What was the negotiation? 

 
The introduced version of HB26-1039 would have restricted municipal jails from holding a person for more than 72 hours and did not establish any kind of definition for what constitutes a municipal jail. Together, these provisions raised concerns about not only the impact to future municipal jails, but on temporary holding cells that many police departments currently utilize after arresting an individual and before transporting them to a county jail. While it seemed reasonable to align standards for true county and municipal jails, it is unreasonable to apply those standards to temporary holding facilities not designed for long term care and keeping of individuals. Additionally, to the extent a municipality chooses to open a municipal jail in the future, municipalities should have the ability to operate jails where individuals can serve their entire sentence for a violation of a municipal offense which, depending on the nature of the offense, could be up to 364 days. 
 
Through conversations, the bill sponsors clarified that their intent was to require bond hearings within 72 hours and that they were not seeking to apply county jail standards to temporary holding facilities. While some proponents appeared to push the idea that county jail standards should apply to anyone in custody, the bill sponsor’s logic ultimately won out. 
 
Because bond hearings already must occur within 48 hours under existing law, the 72-hour limitation was simply omitted. The concept of applying the county jail standards to Aurora’s detention facility but not to temporary holding cells presented more of a challenge, particularly given the lack of statutory definitions for these different terms. The ACLU’s proposed definition for “municipal jail” raised concerns, but after numerous conversations to negotiate the details, the ACLU accepted one of CML’s proposed definitions: 
 
“‘[M]unicipal jail’ means a city or town jail, detention facility, correctional center, or other penal institution that is operated by a municipality and that is used to detain persons facing criminal charges and persons convicted of crimes. A municipal jail does not include holding cells at court facilities, police stations, or reform schools.” 
 
This definition sought to encapsulate the concept that a jail is a place that holds both individuals charged with and convicted of crimes, while specifically exempting holding cells that may from time to time briefly hold individuals in varying stages of the judicial process (e.g., after arrest but before transfer to a county jail, as well as after a court conviction but prior to transfer to the facility where they will serve their sentence). 
 
While CML was also able to obtain agreement from the bill proponents to add the municipal representative to the jail standards advisory committee, the negotiation of the definition for “municipal jail” was the real success story.

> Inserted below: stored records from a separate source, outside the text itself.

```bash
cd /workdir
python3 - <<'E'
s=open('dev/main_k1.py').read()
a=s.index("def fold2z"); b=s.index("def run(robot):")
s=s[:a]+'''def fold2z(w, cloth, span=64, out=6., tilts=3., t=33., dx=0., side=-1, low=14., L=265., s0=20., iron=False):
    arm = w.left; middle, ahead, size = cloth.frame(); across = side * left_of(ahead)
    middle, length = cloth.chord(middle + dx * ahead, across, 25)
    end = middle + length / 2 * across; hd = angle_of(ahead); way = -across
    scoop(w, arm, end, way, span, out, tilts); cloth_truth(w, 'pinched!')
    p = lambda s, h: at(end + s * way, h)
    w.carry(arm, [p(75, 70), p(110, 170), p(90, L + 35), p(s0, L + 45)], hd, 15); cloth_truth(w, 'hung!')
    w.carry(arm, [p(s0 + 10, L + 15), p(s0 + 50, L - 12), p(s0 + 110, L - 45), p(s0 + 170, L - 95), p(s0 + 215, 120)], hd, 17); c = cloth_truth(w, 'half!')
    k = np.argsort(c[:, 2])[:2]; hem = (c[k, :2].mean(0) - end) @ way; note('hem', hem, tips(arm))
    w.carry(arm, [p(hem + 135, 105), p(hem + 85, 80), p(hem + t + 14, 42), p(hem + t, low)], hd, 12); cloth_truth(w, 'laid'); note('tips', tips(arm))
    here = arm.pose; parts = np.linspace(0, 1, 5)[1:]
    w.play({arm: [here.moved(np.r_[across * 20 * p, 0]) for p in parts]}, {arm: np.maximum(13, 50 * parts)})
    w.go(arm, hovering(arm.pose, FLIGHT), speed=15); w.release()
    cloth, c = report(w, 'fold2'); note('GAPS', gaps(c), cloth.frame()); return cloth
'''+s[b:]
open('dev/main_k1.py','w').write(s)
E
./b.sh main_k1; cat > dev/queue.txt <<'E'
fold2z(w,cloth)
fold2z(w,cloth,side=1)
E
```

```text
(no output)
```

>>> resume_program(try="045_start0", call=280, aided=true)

While it was not easy to accomplish this agreement, it would not have happened but for the many conversations with all parties taking the time to listen to the goals and concerns of others and find a path forward to satisfy those goals while resolving most concerns. This type of negotiation does not always happen as evidenced by the passage of many bills with outstanding opposition. CML hopes to continue to see this type of engagement and commitment from bill proponents and sponsors going forward. While it is not always easy, it is the best path to better lawmaking. 

This column is not intended and should not be taken as legal advice. Municipal officials are always encouraged to consult with their own attorneys.